Former le projet de faire émerger la Côte d’Ivoire aux horizons 2020, signifie concrètement la volonté de concilier économie de marché et développement endogène, au moyen de la démocratie électorale-représentative. La Côte d’ivoire émergente des horizons 2020 est une société nationale à la fois diversifiée et intégrée dont la productivité économique, auto-entretenue, repose sur la mobilisation des ressources endogènes, la mise en œuvre active du génie culturel des peuples et la participation active, synergétique, de tous les acteurs de la société civile, de la société politique et de l’Etat.

Il faut donc tout d’abord faire ressortir le lien entre démocratie électorale-représentative et développement endogène. Et il faut ensuite montrer comment les principes de la démocratie électorale-représentative déterminent le processus du développement endogène.

Qu’est-ce qu’un développement endogène et quelles en sont les conditions ? Le développement endogène est selon Alain Touraine « un développement auto-entretenu ». Ce développement, précise-t-il repose sur « l’abondance et le bon choix des investissements, la diffusion dans toute la société des produits de la croissance, la régulation politique et administrative des changements économiques et sociaux au niveau de l’ensemble national ou régional considéré ».

En termes concrets, «  la transformation de l’économie de marché en développement suppose un Etat capable d’analyse et de décision, des entrepreneurs et des forces de redistribution » précise Touraine. Il montre que «  ces trois agents du développement que sont l’Etat, les entrepreneurs et les forces de redistribution, ont des rapports étroits avec les trois composantes de la démocratie » : le principe de citoyenneté, celui de la représentation des intérêts sociaux, et celui de la limitation du pouvoir par les droits fondamentaux.

En quel sens y-a-t-il donc corrélation entre démocratie et développement endogène ?

En premier lieu, la démocratie est en rapport avec le développement au sens où la modernisation économique doit être entreprise en vue de produire la citoyenneté c’est-à-dire  la conscience d’appartenance à un ensemble national régi par des lois. La citoyenneté suppose en effet «  l’existence d’un Etat dont l’objet est le renforcement de la société nationale à la fois par la modernisation économique et par l’intégration sociale ».

En deuxième lieu, la démocratie est corrélative au développement au sens où le principe démocratique de représentation des intérêts est un facteur de développement parce qu’il équivaut au processus de redistribution des résultats de la croissance et donc d’intégration sociale.

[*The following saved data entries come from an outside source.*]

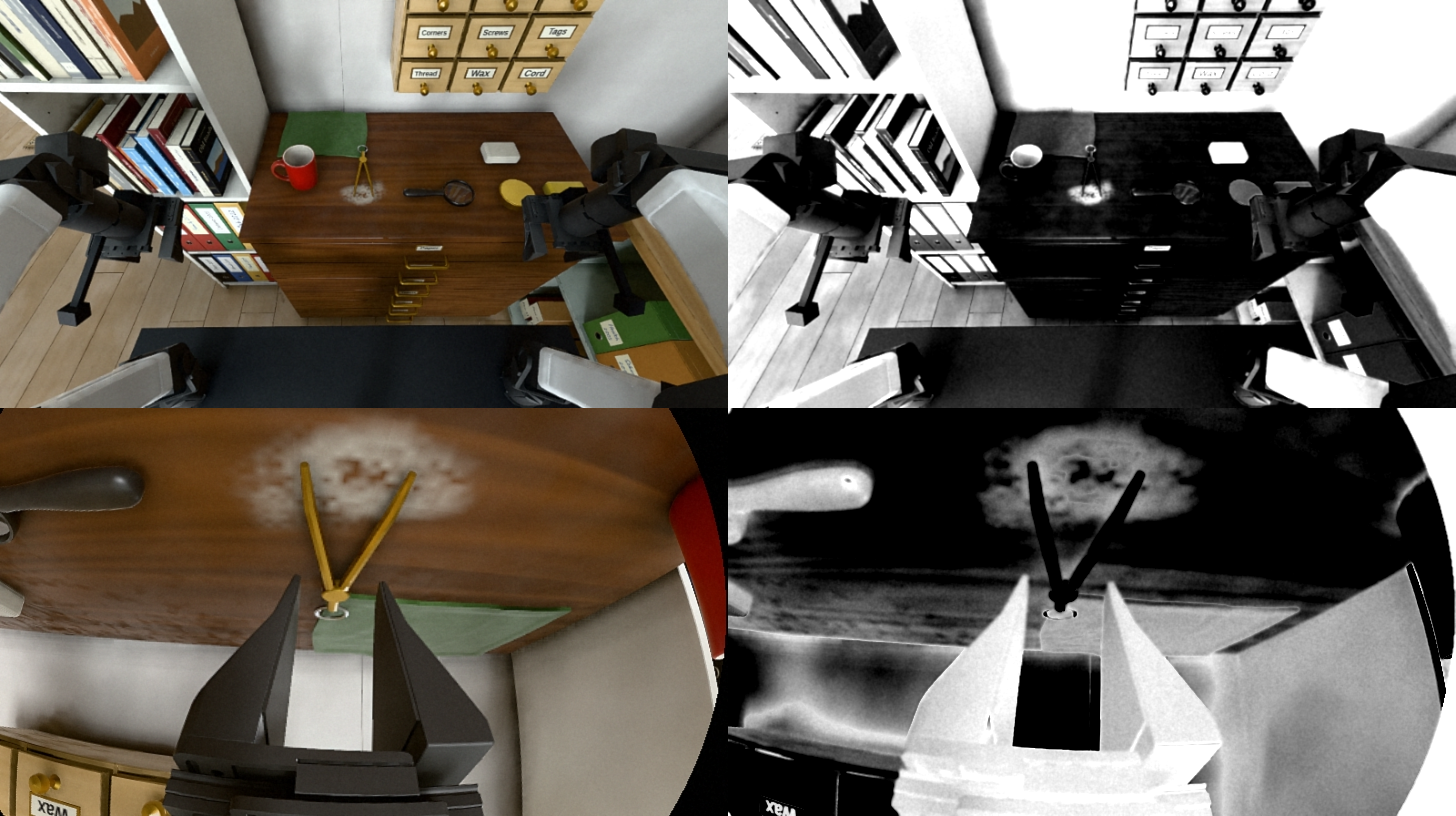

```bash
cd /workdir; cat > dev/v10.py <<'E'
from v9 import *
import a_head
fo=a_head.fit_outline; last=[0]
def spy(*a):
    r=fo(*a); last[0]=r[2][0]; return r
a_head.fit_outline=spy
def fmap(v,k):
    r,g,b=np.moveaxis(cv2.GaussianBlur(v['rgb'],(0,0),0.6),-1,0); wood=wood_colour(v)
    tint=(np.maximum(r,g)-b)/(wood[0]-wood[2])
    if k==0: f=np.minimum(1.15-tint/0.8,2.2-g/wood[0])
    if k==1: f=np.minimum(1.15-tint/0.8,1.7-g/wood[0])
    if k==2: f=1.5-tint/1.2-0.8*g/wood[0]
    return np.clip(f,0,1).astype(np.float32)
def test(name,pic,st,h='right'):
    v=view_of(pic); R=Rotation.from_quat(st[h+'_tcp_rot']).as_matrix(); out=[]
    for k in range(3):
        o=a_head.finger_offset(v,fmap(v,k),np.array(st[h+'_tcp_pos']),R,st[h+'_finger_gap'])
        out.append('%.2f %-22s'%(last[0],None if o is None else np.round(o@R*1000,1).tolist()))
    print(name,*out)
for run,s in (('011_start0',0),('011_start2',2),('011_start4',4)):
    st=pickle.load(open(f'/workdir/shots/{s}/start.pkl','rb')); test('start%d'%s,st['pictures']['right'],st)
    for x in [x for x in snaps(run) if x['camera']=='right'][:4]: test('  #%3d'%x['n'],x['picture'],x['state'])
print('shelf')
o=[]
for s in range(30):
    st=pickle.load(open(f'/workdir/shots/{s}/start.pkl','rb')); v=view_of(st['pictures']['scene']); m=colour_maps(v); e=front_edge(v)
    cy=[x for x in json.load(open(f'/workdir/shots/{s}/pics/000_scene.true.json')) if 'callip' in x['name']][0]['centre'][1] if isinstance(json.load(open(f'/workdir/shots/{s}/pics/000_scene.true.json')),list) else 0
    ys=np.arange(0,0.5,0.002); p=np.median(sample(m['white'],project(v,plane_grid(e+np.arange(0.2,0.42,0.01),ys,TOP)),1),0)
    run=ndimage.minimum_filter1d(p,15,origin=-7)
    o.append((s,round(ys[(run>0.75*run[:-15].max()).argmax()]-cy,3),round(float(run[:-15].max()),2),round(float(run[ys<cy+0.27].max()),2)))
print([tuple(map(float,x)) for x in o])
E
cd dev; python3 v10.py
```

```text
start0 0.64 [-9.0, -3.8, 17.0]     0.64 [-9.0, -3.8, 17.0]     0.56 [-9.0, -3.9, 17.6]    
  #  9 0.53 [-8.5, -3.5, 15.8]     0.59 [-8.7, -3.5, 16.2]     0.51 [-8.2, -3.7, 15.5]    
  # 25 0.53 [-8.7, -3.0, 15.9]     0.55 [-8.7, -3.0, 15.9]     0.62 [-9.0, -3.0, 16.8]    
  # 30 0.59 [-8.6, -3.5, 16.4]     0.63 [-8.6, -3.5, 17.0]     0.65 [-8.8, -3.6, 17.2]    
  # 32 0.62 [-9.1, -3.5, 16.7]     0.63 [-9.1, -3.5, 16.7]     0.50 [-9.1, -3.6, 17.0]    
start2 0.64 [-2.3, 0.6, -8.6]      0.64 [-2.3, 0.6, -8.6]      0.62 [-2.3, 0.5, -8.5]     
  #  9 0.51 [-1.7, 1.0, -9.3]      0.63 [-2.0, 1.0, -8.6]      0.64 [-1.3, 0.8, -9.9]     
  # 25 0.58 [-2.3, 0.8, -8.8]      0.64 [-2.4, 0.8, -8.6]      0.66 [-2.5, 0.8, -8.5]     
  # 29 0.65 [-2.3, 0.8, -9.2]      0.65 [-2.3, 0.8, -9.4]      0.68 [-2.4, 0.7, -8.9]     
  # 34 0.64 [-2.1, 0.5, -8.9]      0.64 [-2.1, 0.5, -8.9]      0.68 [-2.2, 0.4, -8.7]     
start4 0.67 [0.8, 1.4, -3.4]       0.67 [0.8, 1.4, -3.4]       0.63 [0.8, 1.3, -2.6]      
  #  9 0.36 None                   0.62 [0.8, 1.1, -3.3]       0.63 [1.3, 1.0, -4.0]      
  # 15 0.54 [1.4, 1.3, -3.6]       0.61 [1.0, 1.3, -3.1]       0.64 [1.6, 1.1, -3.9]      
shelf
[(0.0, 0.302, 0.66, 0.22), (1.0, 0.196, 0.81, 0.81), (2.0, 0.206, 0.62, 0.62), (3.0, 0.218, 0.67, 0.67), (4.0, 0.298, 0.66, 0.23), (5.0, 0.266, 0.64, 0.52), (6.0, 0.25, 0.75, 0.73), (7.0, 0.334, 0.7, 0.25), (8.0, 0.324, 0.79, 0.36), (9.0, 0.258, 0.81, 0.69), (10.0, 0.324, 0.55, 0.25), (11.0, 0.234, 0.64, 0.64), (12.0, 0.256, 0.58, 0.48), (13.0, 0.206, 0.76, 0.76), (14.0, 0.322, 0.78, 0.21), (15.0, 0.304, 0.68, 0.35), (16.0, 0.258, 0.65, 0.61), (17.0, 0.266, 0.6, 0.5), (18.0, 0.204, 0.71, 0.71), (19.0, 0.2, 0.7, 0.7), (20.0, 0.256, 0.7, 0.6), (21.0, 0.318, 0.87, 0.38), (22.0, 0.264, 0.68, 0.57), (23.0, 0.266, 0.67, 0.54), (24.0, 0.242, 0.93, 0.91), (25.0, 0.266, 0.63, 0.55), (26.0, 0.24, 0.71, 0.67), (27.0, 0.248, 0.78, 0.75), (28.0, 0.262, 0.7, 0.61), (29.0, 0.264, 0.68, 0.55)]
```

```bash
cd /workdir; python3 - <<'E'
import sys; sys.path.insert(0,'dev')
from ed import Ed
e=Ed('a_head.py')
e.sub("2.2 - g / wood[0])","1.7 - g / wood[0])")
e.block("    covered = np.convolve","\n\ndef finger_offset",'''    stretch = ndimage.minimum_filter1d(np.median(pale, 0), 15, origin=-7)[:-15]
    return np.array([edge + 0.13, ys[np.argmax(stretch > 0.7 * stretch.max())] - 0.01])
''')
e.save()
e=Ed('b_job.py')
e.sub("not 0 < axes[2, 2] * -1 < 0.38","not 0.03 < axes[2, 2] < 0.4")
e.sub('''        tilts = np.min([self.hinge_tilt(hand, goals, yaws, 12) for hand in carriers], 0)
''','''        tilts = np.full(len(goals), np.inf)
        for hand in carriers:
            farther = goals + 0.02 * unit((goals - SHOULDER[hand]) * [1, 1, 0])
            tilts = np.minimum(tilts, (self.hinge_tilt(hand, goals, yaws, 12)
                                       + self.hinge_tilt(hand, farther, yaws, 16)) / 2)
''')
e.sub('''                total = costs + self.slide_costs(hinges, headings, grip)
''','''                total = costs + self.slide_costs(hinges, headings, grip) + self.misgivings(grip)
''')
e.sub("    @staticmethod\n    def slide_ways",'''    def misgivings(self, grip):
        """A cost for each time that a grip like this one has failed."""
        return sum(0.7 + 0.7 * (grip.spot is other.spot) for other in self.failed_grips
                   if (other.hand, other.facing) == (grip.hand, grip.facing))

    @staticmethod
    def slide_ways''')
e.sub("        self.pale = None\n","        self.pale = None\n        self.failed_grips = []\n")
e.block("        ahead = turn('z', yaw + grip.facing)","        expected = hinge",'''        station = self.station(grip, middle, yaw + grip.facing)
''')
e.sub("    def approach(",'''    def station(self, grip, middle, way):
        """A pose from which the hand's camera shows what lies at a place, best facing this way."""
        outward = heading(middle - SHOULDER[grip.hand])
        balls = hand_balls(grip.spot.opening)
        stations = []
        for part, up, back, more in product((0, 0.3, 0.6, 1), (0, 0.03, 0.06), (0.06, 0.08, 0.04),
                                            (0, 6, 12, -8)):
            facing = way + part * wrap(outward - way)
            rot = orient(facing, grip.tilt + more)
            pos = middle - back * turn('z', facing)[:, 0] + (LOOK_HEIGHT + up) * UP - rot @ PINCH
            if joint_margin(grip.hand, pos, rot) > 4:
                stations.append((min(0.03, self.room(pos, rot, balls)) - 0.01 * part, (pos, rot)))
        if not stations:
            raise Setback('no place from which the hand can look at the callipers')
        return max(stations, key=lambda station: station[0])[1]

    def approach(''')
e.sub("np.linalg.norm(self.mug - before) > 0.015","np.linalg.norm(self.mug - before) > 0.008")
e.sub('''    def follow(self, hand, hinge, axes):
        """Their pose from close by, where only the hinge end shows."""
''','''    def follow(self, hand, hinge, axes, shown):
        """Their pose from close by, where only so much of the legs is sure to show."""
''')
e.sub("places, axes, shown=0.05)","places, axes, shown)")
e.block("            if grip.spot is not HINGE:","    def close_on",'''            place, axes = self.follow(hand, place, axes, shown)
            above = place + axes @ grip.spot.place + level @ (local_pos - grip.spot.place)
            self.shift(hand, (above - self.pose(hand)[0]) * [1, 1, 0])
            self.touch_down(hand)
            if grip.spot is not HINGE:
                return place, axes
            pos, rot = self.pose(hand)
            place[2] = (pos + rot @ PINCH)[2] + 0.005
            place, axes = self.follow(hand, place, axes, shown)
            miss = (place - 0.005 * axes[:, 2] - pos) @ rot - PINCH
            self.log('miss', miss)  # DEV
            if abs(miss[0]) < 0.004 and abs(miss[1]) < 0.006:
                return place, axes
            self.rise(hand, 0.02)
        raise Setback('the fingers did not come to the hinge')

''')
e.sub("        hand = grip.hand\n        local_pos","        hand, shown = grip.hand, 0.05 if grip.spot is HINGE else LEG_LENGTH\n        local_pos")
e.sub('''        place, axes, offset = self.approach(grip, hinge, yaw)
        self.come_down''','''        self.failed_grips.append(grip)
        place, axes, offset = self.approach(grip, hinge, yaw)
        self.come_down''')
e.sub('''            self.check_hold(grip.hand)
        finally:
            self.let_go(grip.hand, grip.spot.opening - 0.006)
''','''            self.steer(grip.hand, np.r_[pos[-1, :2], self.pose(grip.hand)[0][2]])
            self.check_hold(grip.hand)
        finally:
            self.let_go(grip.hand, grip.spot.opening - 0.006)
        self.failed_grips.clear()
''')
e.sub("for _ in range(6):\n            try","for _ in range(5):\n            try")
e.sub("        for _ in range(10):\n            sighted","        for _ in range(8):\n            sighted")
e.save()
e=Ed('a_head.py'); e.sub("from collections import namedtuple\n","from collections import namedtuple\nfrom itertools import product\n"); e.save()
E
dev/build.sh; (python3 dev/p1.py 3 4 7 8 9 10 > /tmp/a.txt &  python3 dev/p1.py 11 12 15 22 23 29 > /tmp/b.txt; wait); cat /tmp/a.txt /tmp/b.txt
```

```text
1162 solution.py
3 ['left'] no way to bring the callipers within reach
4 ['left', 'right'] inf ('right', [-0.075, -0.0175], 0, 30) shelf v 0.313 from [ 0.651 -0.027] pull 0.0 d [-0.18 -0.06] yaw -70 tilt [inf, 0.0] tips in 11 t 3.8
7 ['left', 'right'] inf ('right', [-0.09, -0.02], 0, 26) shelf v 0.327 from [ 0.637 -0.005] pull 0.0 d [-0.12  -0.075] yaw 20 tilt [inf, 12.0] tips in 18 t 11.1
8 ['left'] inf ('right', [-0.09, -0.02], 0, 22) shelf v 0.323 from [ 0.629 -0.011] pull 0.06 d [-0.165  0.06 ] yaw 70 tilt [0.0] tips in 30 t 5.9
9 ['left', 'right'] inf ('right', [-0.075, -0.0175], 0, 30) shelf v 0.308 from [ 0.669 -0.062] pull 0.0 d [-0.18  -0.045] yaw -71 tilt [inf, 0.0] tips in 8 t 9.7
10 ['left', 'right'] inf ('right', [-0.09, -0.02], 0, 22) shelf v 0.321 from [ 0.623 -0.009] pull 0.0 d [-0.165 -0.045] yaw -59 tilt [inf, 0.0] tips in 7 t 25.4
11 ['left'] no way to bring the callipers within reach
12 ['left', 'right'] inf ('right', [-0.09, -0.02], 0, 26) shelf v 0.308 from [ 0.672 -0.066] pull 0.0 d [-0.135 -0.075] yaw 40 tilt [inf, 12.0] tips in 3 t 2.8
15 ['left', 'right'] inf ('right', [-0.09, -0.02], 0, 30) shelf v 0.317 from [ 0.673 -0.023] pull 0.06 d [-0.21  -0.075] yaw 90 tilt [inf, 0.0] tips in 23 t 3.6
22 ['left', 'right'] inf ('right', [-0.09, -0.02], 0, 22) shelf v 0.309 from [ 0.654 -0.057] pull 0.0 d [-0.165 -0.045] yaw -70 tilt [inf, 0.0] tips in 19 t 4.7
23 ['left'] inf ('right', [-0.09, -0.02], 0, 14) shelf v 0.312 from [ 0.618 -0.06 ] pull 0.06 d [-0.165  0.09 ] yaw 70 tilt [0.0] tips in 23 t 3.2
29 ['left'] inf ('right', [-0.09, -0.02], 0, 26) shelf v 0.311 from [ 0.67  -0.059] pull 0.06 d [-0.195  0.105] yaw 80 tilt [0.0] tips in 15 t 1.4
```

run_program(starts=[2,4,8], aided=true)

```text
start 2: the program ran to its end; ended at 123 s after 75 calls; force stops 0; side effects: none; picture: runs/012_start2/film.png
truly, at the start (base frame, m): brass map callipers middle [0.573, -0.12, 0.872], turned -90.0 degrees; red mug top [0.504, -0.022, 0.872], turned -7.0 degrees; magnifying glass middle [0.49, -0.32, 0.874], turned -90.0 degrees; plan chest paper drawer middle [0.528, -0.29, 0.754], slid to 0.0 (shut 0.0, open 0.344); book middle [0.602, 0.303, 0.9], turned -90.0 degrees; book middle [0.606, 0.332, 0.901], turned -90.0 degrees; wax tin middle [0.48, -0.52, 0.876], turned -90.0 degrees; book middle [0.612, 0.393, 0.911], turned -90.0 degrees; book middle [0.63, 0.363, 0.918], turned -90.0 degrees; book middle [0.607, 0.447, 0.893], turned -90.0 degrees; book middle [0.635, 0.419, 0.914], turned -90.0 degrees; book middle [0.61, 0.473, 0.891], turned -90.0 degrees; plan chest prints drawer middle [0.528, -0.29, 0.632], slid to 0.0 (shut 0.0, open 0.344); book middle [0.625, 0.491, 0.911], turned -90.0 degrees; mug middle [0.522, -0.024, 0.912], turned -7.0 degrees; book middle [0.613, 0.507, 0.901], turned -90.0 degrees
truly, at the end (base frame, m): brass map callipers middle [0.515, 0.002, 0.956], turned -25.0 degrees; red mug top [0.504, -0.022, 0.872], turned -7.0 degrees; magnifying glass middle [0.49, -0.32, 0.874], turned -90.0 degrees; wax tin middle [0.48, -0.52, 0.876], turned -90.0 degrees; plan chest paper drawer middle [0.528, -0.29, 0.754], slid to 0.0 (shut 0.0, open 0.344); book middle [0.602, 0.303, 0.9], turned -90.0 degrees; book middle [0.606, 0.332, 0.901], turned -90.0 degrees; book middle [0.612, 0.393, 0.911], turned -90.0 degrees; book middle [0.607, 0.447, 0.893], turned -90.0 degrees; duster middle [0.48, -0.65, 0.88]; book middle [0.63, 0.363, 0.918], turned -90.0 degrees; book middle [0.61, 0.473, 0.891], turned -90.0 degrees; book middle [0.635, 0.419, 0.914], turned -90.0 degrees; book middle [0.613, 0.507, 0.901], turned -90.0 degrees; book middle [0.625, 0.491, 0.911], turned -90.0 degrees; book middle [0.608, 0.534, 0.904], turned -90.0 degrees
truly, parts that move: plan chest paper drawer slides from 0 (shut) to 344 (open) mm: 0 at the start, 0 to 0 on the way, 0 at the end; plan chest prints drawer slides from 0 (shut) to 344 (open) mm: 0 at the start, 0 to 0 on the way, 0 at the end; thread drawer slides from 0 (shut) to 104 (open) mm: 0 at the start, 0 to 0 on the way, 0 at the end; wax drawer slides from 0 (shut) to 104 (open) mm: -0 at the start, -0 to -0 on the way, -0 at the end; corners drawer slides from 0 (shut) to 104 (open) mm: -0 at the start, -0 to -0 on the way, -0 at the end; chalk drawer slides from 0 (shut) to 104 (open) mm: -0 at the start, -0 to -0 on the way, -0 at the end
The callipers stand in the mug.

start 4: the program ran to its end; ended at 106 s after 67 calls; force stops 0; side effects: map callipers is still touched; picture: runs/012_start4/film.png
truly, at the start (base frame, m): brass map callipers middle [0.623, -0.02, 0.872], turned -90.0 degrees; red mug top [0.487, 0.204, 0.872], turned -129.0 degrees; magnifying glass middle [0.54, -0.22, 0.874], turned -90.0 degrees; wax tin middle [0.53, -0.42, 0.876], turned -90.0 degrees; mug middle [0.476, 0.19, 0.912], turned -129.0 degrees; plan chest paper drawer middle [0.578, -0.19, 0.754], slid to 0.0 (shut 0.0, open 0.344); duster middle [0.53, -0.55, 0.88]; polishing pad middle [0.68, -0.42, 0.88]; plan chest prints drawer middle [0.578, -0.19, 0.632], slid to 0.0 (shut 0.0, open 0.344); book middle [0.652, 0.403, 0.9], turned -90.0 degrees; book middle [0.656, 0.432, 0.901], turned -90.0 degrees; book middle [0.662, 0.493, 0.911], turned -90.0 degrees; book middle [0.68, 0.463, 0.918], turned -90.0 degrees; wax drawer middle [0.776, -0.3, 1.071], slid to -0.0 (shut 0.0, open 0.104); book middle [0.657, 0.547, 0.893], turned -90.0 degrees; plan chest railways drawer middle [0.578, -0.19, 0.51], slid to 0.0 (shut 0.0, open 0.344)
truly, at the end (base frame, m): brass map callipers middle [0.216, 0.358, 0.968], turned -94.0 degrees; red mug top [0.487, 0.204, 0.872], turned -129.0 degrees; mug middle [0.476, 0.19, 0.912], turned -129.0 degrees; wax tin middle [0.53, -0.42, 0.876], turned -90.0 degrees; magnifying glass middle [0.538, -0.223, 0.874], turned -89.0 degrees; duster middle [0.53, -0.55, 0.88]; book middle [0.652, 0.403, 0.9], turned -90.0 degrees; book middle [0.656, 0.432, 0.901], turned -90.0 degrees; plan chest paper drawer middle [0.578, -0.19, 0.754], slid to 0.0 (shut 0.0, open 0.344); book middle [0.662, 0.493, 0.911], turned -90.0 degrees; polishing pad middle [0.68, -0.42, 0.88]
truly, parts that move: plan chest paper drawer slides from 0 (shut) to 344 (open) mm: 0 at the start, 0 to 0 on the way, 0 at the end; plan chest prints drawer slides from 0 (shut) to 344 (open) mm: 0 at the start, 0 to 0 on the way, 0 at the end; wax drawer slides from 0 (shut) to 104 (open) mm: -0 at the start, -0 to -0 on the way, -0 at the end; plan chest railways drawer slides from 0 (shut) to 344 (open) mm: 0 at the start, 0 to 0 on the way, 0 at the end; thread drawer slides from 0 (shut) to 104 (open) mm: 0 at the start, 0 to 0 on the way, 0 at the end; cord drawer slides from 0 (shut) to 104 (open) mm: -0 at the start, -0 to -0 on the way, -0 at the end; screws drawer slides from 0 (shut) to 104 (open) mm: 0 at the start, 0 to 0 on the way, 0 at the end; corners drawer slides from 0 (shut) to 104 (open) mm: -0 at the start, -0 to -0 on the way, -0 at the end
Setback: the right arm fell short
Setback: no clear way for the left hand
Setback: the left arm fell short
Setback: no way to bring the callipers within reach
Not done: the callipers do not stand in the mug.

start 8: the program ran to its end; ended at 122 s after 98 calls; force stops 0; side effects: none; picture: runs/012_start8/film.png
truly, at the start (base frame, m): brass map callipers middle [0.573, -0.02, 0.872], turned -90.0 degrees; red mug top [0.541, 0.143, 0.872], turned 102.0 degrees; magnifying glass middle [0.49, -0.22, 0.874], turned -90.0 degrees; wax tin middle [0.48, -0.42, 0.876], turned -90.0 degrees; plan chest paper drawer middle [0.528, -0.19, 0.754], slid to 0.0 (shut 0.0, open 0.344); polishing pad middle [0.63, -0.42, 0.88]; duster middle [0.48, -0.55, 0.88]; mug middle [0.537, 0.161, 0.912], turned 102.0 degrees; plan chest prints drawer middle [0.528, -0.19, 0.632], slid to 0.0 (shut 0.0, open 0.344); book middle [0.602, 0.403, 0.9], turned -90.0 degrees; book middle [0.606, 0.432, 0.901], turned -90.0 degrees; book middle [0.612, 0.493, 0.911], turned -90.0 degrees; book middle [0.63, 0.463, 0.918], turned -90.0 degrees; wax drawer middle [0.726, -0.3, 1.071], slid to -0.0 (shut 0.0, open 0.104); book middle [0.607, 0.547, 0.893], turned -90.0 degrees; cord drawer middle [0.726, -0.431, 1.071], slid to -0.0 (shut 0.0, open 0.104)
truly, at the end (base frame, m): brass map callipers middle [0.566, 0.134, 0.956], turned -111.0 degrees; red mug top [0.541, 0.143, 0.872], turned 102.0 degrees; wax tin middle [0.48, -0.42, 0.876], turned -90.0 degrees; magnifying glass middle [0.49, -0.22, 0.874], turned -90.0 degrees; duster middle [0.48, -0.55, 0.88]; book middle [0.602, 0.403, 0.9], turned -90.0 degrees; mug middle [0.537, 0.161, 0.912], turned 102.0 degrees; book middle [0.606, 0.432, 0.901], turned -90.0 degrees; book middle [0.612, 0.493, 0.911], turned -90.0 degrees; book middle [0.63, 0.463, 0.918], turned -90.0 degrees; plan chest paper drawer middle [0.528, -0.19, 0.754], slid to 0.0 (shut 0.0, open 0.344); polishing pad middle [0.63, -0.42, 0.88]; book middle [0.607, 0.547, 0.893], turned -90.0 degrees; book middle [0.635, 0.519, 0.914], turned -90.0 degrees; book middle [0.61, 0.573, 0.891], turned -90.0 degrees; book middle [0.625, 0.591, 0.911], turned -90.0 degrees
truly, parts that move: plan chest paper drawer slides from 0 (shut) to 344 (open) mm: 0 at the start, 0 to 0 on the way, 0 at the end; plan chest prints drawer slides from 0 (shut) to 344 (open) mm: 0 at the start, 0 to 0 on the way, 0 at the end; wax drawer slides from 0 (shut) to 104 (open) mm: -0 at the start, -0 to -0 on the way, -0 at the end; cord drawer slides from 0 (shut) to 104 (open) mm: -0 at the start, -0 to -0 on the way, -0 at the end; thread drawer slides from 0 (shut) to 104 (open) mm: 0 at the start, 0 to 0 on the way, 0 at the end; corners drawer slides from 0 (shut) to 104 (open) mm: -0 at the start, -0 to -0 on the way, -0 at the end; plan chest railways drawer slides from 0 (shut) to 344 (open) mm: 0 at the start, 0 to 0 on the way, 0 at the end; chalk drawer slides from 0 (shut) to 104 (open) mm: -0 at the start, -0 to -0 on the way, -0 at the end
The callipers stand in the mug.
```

En troisième lieu, la démocratie est corrélative au développement, en ce sens que l’investissement conduit au développement et à l’industrialisation, parce qu’il brise les mécanismes de reproduction sociale au profit des libertés et substitue un principe de mouvement au principe ancien d’ordre.

Les principes de la démocratie s’appliquent donc au processus de modernisation économique pour le structurer dans le sens de l’intégration socio-économique de la diversité et de l’émancipation généralisée de la société. De quelle manière s’effectue ce processus de structuration ?

Le principe de la représentation des intérêts sociaux « a pour effet d’assurer la redistribution du produit national », de renforcer « l’unité nationale en donnant au plus grand nombre un certain accès aux décisions et aux crédits publics » note Alain Touraine. La limitation du Pouvoir par les droits personnels et collectifs fondamentaux permet à l’Etat d’agir comme agent de développement. Conditionnée par la redistribution des produits de la croissance, l’activité gestionnaire de l’Etat dans la politique d’investissement est destinée à donner un contenu tangible au fait de la citoyenneté.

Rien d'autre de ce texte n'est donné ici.